On Thu, Apr 28, 2011 at 04:55, Peter Samuelson <peter@p12n.org> wrote:
>> As discussed elsewhere in this thread, anyone relying on apt for
>> upgrades would be using apt to upgrade apt, so an alternative to
>> consider would be making apt fake the pre-depends internally.
> Is it feasible for apt to fake the pre-depends even when it's being
> used as a backend to, e.g., aptitude?  I have no idea.  Sounds
> complicated, anyway.

We don't need to implement it as it is already implemented -
for ages, if i look up the history correctly since February 1999…
(in the same cvs-to-arch converted commit 263 APT's priority is
 promoted from optional to standard btw)

I am a bit worried to call it a two-line change, but as this flag
it sets on itself is called Important and all pseudo essential packages
will get this flag later, too, which causes the immediate configuration
it really is if we count lines here…
(and yes, it effects all applications using APT as long as they do not
 parse Packages files by hand which hopefully nobody does -
 not that i would be completely surprised through… ;) )

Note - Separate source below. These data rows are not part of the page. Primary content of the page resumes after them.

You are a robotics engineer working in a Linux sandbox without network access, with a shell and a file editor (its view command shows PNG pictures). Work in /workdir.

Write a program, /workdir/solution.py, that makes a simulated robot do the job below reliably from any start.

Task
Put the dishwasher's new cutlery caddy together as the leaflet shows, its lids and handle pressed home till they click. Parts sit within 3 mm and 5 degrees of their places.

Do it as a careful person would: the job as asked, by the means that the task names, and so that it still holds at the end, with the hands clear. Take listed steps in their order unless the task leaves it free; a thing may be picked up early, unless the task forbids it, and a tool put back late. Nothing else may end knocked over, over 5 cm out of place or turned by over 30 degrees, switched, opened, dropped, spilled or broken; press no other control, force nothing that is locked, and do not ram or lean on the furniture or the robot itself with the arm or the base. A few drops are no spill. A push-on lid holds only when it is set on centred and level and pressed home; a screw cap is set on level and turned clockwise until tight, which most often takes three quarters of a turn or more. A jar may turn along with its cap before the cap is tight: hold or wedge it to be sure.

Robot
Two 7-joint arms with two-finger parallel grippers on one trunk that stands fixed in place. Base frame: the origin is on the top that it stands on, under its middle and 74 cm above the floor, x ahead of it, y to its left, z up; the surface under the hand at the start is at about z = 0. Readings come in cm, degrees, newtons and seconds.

Immediate configuration means that APT will configure a package
immediately after it has unpacked the package - what is needed to
configure an unpacked package? You nailed it…
So basically APTs Depends are already Pre-Depends for APT itself…

Making it "real" has therefore no benefits for APT directly.
It makes it "just" a tiny bit harder for dpkg if you install by hand,
for debootstrap to create buildd and above, for cupt to ugrade it, …

My humble opinion is that these either do not care for the state
of APT because it's not needed at this stage or they don't care
because they expect the user to handle his self-created problems…

Oh, and the special casing wouldn't be gone anyway, as it has another
lovely sideeffect: If you try to remove apt with APT it will scream loudly
that you try to remove an essential package, try to do it with dpkg:
No protection layer, do we need to implement one now because
users using dpkg doesn't seem to be able clean up there own mess
(at least, thats the current most prominent pro)?